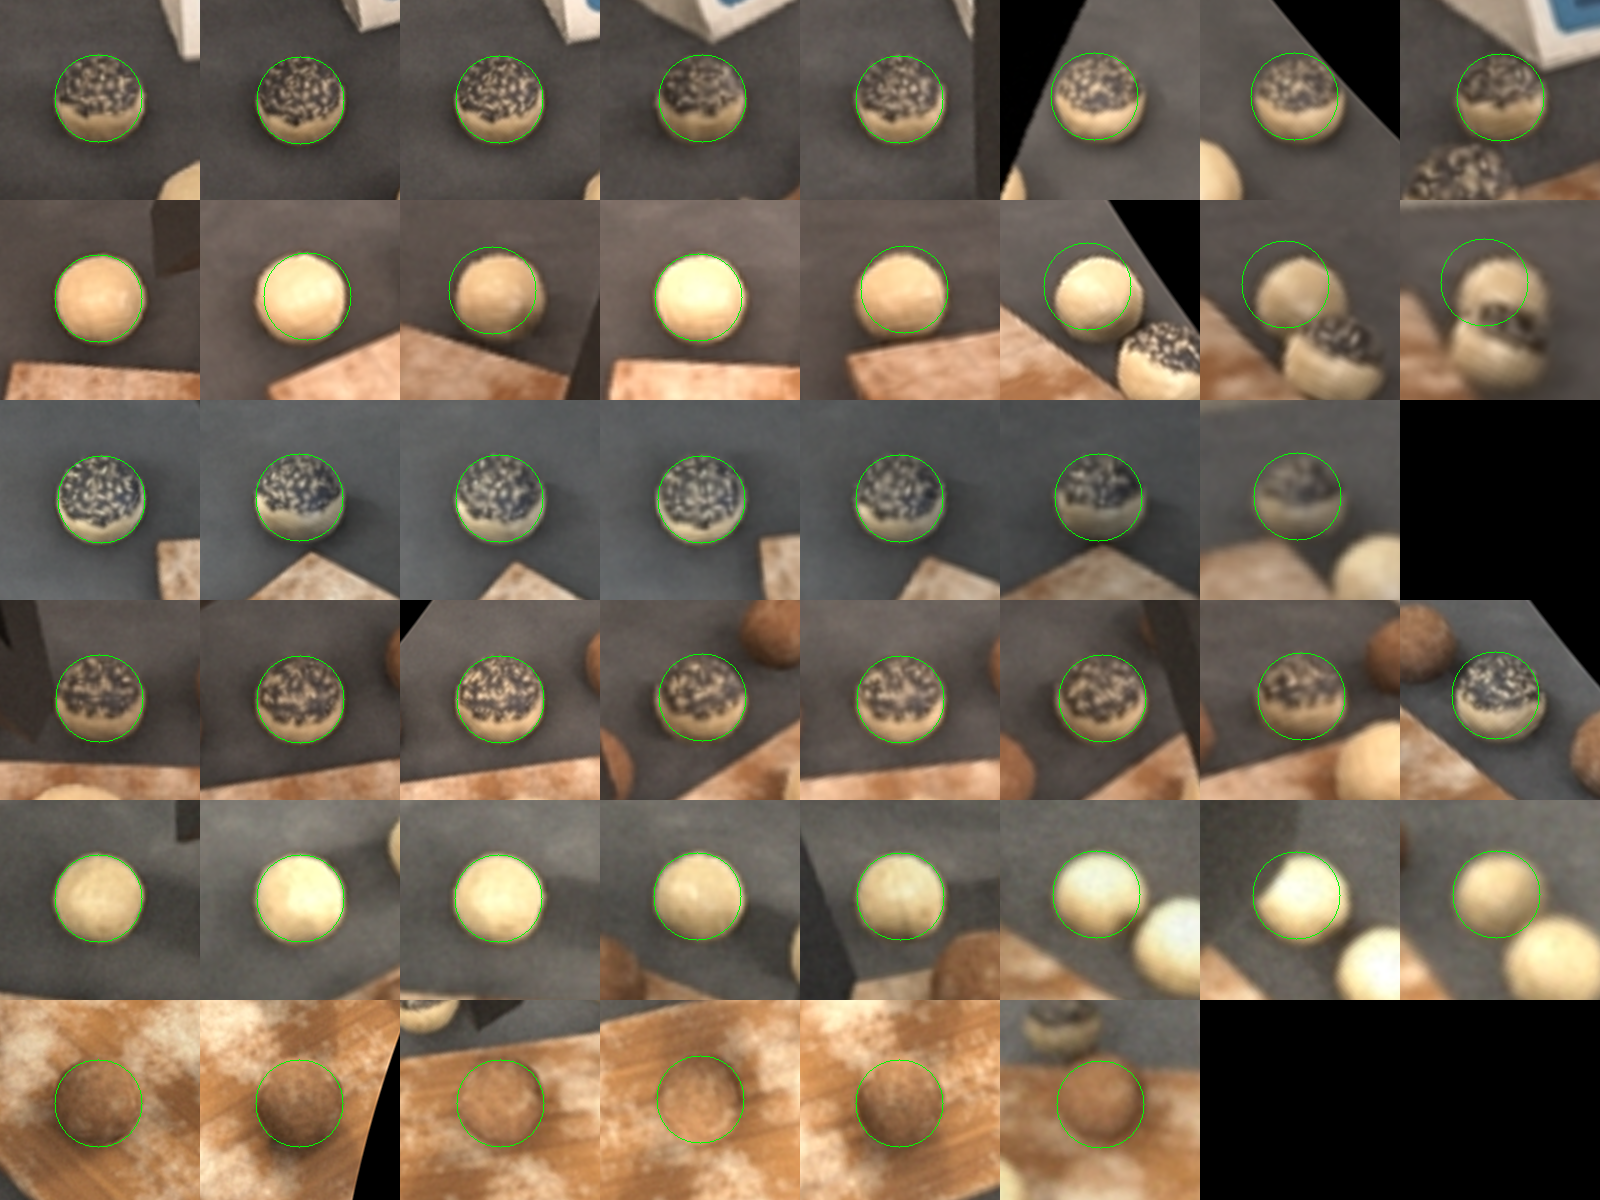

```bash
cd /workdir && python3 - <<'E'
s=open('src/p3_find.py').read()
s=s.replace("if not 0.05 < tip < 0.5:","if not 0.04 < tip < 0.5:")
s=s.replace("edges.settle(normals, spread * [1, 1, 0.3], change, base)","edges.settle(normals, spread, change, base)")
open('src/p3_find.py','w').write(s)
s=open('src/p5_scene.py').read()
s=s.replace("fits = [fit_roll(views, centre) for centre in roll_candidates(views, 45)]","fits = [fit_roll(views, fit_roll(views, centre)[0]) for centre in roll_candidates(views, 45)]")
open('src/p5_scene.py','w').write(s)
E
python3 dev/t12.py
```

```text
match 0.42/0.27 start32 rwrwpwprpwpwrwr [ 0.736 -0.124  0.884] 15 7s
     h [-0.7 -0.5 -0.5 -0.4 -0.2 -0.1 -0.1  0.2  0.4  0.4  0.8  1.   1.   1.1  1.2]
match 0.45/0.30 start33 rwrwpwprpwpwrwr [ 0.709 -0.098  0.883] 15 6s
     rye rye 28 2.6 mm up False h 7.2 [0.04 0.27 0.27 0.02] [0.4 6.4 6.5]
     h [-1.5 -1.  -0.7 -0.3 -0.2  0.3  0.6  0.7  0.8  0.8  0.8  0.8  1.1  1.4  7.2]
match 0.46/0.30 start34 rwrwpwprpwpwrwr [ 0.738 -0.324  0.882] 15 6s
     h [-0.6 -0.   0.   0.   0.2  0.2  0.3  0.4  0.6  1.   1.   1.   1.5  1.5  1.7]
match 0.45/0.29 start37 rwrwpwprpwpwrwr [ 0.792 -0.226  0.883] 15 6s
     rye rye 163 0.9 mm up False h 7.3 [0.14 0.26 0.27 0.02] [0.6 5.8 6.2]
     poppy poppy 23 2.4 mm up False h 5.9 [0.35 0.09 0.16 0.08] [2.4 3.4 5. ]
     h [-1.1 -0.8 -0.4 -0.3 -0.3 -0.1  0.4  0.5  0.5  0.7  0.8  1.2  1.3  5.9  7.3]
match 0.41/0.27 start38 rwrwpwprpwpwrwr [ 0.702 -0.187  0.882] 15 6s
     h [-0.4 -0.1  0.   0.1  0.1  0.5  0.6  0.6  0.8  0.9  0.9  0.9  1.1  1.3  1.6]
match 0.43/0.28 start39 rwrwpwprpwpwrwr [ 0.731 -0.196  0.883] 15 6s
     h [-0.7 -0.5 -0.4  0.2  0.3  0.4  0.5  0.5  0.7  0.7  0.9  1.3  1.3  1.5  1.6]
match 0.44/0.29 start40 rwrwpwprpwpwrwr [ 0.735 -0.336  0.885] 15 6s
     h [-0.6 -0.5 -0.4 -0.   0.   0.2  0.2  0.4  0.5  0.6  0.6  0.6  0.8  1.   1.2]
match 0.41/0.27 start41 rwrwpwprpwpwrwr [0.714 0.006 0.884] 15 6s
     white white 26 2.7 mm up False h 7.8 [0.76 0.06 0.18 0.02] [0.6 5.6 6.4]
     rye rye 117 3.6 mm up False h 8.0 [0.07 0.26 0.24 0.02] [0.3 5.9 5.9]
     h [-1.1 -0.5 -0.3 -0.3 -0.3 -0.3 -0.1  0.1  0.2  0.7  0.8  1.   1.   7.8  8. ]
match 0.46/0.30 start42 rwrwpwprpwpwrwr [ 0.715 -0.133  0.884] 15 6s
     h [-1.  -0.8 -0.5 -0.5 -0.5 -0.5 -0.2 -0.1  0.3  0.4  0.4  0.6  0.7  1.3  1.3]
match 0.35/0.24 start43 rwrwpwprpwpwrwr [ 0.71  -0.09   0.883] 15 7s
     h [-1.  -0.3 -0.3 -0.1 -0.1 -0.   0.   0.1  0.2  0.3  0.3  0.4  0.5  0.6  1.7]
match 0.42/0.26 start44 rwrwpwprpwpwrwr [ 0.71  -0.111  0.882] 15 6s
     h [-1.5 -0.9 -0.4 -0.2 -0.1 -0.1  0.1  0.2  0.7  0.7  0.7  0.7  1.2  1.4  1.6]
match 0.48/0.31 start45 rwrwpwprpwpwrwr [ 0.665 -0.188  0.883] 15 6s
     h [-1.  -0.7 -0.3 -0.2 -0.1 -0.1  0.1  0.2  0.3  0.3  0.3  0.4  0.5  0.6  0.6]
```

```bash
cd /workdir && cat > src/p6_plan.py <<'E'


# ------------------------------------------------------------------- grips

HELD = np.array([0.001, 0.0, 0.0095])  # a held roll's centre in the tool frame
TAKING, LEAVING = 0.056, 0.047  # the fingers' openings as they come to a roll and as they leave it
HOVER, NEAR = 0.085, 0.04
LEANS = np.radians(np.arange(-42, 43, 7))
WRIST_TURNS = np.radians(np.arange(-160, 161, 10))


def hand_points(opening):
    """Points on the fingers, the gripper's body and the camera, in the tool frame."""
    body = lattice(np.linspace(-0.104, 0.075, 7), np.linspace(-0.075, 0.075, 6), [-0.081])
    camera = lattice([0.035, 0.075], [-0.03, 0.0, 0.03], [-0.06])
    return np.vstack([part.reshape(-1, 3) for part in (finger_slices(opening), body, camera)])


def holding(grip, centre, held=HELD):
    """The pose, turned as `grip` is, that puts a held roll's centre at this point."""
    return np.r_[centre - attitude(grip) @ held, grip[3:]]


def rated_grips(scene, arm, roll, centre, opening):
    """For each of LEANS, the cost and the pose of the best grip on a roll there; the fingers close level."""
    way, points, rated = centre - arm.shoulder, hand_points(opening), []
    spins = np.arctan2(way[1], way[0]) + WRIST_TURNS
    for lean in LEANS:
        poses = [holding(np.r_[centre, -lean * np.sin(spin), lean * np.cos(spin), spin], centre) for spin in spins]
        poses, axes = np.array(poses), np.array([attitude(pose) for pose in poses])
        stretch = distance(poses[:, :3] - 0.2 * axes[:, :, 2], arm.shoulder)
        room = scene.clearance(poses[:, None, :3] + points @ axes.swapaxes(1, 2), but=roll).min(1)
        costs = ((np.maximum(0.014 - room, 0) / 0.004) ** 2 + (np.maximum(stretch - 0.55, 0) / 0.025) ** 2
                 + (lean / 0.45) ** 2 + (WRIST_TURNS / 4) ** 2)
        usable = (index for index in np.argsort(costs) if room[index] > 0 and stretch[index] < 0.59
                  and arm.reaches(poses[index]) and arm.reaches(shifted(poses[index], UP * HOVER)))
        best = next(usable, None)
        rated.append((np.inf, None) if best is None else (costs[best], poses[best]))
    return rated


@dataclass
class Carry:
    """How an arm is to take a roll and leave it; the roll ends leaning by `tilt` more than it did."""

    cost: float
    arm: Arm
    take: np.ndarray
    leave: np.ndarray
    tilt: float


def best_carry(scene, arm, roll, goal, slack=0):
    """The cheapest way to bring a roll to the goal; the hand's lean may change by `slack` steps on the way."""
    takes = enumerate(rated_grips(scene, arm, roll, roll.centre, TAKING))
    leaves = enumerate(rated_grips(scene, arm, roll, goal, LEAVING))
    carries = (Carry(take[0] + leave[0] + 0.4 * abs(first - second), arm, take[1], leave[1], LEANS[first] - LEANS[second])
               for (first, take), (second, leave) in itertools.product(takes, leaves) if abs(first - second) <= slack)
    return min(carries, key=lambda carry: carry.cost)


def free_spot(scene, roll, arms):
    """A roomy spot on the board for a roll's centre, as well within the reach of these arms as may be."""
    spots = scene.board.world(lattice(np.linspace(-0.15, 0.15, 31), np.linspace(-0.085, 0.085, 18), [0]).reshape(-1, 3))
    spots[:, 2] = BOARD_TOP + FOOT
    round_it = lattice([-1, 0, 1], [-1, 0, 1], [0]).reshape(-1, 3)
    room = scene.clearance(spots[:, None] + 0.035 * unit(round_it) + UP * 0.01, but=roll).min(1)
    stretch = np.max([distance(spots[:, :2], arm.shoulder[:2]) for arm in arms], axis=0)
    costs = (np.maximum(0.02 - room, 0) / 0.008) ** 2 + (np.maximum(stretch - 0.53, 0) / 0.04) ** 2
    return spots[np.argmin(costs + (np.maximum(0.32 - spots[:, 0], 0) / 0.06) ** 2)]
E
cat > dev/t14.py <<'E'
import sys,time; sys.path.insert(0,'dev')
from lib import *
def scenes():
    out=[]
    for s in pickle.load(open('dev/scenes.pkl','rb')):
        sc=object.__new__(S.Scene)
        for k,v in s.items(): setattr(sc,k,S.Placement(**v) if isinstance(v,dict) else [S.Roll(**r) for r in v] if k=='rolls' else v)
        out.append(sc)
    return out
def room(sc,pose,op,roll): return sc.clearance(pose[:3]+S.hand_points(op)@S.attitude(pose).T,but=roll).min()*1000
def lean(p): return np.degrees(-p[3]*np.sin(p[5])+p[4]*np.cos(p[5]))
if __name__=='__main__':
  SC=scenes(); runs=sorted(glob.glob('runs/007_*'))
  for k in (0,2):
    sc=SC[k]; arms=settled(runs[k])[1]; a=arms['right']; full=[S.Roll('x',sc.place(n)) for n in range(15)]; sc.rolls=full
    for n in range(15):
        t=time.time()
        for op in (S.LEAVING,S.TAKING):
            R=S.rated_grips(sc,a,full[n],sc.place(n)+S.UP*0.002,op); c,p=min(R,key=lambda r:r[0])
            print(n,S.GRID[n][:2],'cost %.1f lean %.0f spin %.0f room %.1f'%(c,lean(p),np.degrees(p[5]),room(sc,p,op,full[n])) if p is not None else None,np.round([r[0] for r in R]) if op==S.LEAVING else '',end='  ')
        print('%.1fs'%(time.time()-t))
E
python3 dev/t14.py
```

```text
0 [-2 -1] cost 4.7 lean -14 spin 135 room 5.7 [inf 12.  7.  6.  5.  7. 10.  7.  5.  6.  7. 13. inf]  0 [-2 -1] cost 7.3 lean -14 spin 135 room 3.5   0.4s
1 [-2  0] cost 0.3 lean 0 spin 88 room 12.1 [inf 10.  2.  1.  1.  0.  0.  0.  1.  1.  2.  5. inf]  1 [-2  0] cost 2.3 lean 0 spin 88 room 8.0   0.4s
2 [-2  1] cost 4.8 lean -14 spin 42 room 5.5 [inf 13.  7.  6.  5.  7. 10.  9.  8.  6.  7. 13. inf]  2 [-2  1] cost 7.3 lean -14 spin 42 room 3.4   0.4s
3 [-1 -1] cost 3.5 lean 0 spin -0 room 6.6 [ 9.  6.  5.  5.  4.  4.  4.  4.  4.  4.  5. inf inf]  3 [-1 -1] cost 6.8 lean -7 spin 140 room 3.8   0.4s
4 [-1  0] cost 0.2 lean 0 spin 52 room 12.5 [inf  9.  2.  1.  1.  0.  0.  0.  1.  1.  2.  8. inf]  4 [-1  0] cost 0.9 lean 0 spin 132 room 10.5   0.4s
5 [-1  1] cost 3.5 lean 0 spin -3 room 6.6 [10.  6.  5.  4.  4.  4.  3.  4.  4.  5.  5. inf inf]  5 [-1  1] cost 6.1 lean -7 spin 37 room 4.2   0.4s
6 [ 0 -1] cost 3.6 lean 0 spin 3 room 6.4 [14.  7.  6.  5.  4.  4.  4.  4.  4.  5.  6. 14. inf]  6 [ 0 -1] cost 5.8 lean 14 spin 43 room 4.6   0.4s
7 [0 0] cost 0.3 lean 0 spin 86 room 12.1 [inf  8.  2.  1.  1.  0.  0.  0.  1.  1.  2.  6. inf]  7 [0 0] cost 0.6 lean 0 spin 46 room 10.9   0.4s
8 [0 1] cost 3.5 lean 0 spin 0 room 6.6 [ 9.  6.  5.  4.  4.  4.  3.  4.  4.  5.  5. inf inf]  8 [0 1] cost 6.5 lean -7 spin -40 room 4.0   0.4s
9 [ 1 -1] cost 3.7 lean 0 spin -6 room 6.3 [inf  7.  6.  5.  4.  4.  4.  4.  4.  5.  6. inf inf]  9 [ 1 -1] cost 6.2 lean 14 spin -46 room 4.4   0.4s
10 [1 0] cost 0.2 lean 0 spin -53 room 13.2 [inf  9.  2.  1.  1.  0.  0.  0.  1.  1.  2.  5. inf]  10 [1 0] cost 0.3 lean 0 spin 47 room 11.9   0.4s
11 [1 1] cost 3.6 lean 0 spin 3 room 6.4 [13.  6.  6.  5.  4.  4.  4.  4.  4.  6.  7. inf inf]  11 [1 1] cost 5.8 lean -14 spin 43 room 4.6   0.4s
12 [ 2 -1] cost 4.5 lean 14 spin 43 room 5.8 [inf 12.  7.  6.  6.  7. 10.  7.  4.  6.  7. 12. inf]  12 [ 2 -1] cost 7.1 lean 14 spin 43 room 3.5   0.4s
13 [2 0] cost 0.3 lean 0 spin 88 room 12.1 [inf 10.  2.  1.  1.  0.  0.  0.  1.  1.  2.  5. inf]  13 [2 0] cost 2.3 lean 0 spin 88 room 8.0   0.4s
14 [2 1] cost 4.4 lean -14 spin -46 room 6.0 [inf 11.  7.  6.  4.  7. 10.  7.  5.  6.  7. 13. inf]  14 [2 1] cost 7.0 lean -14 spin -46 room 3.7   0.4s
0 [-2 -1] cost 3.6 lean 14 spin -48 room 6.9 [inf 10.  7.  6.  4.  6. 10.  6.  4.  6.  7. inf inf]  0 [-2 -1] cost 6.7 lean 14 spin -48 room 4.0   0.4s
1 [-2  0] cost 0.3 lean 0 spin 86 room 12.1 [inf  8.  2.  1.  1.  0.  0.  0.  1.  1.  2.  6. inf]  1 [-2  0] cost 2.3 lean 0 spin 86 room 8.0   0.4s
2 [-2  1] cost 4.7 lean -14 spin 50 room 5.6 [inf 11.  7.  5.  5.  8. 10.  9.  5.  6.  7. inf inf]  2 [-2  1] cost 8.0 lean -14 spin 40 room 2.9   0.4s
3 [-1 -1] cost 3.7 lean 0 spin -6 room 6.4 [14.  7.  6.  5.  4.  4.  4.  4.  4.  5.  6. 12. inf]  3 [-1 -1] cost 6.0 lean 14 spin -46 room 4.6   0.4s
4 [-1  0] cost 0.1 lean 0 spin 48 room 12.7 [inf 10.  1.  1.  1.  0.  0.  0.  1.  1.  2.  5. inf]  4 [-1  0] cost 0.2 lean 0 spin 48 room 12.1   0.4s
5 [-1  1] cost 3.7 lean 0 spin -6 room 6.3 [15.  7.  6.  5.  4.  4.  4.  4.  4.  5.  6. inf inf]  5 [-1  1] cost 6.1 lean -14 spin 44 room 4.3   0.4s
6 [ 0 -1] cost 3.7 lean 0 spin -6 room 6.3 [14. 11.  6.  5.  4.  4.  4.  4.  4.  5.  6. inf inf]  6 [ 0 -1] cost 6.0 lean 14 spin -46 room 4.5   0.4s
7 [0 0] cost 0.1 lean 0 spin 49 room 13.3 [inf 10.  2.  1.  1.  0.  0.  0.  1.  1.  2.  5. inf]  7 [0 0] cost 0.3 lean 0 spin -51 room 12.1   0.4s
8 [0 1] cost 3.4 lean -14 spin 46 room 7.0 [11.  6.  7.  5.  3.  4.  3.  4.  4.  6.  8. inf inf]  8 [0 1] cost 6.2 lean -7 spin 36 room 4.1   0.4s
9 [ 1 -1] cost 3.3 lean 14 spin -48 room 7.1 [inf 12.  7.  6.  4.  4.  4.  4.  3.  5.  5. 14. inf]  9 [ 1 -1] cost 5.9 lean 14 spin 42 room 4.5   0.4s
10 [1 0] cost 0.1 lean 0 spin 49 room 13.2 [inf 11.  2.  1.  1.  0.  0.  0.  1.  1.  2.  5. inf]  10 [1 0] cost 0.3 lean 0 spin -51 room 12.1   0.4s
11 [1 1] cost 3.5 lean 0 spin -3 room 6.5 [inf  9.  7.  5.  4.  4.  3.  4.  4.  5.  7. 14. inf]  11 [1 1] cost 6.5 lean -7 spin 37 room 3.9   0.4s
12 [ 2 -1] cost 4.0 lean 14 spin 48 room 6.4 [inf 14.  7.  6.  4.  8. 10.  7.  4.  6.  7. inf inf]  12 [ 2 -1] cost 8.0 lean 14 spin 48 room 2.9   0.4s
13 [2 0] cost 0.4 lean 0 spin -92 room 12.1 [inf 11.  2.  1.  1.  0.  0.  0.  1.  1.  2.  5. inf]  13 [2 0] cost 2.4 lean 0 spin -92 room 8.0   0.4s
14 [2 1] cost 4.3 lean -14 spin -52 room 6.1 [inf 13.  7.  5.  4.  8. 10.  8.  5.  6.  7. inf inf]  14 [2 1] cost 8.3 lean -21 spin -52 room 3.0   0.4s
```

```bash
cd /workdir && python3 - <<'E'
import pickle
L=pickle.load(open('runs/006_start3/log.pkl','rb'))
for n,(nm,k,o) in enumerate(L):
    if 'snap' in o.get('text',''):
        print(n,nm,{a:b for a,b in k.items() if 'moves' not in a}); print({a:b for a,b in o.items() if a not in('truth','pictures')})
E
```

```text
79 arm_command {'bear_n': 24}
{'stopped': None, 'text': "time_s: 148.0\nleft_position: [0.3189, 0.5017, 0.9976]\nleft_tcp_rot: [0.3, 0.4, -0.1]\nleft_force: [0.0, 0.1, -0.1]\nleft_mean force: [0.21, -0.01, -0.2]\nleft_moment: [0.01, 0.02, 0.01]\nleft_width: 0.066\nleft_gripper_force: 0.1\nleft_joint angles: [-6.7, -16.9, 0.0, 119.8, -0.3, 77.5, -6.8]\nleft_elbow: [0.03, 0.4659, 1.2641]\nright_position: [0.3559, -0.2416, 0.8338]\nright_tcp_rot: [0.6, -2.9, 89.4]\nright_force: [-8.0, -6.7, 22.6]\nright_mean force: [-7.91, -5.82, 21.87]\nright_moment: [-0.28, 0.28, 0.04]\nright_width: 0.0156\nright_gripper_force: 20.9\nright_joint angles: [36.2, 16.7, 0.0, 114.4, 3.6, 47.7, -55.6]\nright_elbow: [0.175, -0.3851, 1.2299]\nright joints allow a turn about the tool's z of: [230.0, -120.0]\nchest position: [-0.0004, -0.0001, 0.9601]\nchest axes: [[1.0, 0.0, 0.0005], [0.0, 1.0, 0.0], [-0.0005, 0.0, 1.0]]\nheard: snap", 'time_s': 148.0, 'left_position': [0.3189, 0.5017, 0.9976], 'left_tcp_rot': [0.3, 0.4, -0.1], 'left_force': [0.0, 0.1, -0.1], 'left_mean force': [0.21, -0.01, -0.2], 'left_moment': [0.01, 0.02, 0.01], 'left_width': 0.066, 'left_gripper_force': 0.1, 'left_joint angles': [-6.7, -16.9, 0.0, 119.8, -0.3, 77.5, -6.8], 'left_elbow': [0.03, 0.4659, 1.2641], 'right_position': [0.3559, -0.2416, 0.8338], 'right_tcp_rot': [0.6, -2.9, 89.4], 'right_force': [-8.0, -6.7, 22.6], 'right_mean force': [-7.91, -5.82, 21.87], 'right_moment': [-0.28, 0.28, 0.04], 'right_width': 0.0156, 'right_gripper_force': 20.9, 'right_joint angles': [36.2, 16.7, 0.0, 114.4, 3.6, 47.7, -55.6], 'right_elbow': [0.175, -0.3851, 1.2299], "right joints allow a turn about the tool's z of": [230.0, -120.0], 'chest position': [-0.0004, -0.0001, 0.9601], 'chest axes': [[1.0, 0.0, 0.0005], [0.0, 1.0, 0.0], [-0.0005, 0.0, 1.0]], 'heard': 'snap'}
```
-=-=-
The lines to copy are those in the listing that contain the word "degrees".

def lean(p): return np.degrees(-p[3]*np.sin(p[5])+p[4]*np.cos(p[5]))
            print(n,S.GRID[n][:2],'cost %.1f lean %.0f spin %.0f room %.1f'%(c,lean(p),np.degrees(p[5]),room(sc,p,op,full[n])) if p is not None else None,np.round([r[0] for r in R]) if op==S.LEAVING else '',end='  ')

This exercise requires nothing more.